For kid’s activities, the following places are suitable:

  • SOAR Adventure Tower: This place combines 50-foot ropes, areal adventures, and mini-golf court in one place. Kids can run around in the fresh air, and climb up and down the obstacles of varying difficulty degrees. 
  • The Factory: This is a famous location of the finest foods, concerts festivals and pop-up retail stores. You can visit the farmer’s market to gather fresh produce before stopping for entertainment. The two you don’t want to miss are Leiper’s Fork Farmers Market and Franklin Farmers Market.
  • Arrington Vineyards: This is a 95-acre property co-owned by Kix Brooks, a renowned name in country music. There are picnic areas, wine tasting rooms and spectacular views for the whole family. 
  • Nolensville Toy Shop: This tore specializes in wrapping toy gifts for any occasion. You can also order the items online and have them shipped on time. The shop has high-value items for baby showers, graduations, and birthdays. 
  • Outlanders Southern Chicken: This is an amazing location to have fun with chicken menus. It’s a tasty way to spend an afternoon with the family. 
  • Leiper’s Fork Lawnchair Theater: For an outdoor family movie night, try this spot where guests bring their lawn chairs to watch free movies. There is also an assortment of tasty meals to enjoy during the movies. 

There are also several restaurants in the area that cater to various palettes. Some notable restaurants are:

  • 1892 Restaurant: This is a fine restaurant at Leiper’s Fork, that delivers a southern old-school vibe and a tasty menu by chef Dylan Morrison. Stop by for smoked steak, noodles, fresh ice cream, and cookies. 
  • Barbara’s Home Cookin’: This is a quaint little restaurant on Hillsboro Road is the perfect location for mashed potatoes, fried chicken, and cobbler. You can expect a quality Sunday dinner and tasty takeaway at Barbara’s. 
  • Franklin Mercantile: Breakfast and lunch in this rustic joint are true to the south. The sweet potato pancakes, cheese mashup, guacamole, and Parmesan creamy grits are worth every penny. 
  • 55 South: Stop by the 55 South to enjoy a specially cooked meal by Chef Jason McConnell. The shrimp, oysters and seafood warm the heart at every bite.  

Some of the best landmarks to visit in the Franklin are Lotz House Museum, Carnton, Downtown Franklin, Carter House and Leiper’s Fork. 

There are also bars and pubs in the area for a fun night out with partners and friends. Some highly-rated spots include Oak Grove Racing, Hooters, The Pond, Whiskey Room Live, Hop House, Bikini Beach Bar and more. 

9. Political Climate 

The political climate in Franklin, Tennessee is moderately conservative. In Williamson County, 36.1% of the voters voted Democrat in the last presidential vote, while 62.2% voted Republican. The remaining 1.7% voted independent. Generally, Williamson County voted Republican in every Presidential election since 2000.

10. History

The city of Franklin dates back to 1799, founded by Abram Maury, Jr., a state senator. They named the city after Benjamin Franklin, a founding father on the $100 American bill. In the 19th century, tobacco, hemp and cattle farmers flourished. 

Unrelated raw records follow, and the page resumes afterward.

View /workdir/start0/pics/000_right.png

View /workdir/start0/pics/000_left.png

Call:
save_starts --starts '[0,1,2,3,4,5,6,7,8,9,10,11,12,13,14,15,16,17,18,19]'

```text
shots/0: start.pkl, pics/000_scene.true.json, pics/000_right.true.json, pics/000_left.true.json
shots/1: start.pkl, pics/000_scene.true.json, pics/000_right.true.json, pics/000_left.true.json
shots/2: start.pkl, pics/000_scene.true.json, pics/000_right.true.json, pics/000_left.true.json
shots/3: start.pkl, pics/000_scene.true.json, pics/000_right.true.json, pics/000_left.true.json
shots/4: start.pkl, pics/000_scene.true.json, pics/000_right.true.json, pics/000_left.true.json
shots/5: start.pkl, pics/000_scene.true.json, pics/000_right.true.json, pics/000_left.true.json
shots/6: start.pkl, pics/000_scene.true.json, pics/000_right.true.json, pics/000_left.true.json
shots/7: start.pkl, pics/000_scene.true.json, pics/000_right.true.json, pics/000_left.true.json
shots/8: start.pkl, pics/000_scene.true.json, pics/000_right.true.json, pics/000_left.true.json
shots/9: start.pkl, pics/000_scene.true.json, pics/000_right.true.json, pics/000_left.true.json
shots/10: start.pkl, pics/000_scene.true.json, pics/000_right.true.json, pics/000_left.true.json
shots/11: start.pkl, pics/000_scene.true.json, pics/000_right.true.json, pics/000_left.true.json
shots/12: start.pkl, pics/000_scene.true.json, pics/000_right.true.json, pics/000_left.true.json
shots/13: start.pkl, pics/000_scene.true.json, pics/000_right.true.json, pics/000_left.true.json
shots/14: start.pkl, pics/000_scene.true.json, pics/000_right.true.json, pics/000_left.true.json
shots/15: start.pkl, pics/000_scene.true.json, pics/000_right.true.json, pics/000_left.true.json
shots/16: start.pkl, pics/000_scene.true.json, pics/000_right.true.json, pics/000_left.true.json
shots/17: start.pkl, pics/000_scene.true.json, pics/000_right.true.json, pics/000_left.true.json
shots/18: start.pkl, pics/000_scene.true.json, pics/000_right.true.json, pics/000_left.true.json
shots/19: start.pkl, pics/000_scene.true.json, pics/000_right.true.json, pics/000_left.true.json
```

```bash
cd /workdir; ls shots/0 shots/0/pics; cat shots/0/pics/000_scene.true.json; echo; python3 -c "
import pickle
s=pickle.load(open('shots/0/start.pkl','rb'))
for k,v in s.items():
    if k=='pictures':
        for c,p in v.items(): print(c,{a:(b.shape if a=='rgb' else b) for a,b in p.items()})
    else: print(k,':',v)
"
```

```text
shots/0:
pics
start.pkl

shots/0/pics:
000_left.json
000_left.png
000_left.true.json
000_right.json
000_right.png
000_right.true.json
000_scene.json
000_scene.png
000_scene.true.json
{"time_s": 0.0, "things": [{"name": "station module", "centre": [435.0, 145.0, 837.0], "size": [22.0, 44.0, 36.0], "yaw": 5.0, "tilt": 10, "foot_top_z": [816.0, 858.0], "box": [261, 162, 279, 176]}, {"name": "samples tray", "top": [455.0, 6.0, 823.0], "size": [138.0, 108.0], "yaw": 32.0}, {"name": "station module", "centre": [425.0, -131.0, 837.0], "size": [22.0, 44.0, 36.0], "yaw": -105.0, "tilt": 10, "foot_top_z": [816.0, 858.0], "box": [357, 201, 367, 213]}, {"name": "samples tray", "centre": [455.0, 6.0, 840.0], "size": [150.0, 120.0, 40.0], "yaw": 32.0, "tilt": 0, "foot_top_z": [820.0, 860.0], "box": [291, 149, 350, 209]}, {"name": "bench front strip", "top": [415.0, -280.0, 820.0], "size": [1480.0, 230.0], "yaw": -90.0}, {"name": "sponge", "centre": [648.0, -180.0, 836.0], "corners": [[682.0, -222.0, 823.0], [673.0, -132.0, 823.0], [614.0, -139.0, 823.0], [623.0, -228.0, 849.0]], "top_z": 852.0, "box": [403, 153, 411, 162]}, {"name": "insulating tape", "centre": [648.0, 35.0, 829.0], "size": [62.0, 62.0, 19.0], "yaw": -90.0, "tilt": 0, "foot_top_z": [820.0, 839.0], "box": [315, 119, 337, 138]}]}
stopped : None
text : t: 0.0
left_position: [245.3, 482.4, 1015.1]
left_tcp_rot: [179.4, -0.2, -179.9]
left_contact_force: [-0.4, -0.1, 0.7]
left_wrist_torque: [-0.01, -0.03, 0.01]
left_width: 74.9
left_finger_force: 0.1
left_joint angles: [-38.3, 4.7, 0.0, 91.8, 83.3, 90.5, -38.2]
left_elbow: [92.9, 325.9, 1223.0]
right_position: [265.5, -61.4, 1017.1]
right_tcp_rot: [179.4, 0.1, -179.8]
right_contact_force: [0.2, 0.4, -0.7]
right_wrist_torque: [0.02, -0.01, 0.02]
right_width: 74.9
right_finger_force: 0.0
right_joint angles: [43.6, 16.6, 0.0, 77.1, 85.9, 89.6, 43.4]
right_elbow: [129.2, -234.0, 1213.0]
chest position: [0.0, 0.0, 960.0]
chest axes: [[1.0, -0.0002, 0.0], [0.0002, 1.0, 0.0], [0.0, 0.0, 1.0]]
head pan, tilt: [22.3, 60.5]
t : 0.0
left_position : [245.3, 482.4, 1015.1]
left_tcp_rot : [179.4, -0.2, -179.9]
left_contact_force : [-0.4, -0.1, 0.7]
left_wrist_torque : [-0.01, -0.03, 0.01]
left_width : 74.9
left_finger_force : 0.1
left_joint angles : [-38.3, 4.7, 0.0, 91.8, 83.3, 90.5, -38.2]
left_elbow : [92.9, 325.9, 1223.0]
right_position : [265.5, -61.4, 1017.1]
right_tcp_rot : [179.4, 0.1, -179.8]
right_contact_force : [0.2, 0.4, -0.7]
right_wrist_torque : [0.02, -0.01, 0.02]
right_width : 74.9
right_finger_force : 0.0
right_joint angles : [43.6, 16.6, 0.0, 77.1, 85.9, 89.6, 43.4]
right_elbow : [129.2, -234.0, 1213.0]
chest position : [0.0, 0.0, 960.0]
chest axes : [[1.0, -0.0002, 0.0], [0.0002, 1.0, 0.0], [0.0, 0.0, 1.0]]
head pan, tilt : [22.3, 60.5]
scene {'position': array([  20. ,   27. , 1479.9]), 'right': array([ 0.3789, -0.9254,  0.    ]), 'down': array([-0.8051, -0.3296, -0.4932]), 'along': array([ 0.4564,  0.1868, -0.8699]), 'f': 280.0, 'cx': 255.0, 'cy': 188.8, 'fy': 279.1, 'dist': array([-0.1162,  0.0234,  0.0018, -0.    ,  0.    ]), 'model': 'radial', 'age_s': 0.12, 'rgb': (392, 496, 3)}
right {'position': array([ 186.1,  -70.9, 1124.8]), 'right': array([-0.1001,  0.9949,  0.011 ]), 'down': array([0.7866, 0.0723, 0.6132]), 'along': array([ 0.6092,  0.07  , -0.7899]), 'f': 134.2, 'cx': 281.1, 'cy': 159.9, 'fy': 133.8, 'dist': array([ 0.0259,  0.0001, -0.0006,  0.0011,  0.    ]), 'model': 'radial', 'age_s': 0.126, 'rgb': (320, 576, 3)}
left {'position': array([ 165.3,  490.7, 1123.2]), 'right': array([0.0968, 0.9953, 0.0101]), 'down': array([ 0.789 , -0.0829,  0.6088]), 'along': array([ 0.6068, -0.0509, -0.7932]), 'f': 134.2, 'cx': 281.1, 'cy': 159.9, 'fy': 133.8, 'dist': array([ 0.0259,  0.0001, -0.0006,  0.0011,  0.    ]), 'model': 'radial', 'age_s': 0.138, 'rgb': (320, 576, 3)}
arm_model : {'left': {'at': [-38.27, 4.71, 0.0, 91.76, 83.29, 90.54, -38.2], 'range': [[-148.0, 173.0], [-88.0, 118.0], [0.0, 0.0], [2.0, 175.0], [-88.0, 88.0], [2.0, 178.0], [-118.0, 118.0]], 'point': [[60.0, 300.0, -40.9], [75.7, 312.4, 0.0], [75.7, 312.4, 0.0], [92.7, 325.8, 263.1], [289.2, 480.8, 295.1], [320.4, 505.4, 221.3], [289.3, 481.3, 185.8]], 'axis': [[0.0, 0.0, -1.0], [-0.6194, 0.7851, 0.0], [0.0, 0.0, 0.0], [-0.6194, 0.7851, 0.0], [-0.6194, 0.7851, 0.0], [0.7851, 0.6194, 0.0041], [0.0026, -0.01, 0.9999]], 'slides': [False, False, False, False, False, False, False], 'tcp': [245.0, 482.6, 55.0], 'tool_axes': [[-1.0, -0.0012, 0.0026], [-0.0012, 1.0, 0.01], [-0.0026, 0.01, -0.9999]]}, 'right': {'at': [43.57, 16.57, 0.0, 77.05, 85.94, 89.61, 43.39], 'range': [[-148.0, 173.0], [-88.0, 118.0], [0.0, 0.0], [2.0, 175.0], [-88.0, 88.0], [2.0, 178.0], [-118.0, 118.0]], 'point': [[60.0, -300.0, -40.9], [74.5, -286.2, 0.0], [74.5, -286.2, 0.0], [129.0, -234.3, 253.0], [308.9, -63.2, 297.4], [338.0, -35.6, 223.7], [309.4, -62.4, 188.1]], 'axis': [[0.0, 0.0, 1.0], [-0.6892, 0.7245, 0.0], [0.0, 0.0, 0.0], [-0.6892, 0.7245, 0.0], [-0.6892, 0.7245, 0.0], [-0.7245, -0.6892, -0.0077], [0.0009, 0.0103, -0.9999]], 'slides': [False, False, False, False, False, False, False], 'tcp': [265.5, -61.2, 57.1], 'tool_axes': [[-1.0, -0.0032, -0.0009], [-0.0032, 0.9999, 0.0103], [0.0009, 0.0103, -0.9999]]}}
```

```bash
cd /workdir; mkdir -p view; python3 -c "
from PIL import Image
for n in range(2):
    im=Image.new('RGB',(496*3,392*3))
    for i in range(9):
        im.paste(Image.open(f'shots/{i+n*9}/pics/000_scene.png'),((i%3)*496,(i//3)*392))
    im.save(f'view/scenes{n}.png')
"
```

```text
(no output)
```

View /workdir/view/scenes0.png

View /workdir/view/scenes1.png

However, the success slowed down during the American Civil War. Franklin was the site of a significant battle in 1864 where there were more than 10,000 casualties. 

This area is part of Middle Tennessee, and farmers prospered in the pre-Civil War years, with the cultivation of tobacco and hemp as commodity crops, and raising of livestock. Being in the South, Franklin was also an active scene of racial tension and crimes. The city experienced slowed population growth around the Great Migration. 

However, the population has increased almost fivefold since the 1980s, and the city continues to grow in diversity. The history of the city is visible in the civil war sites, museums, and magnificent Victorian homes.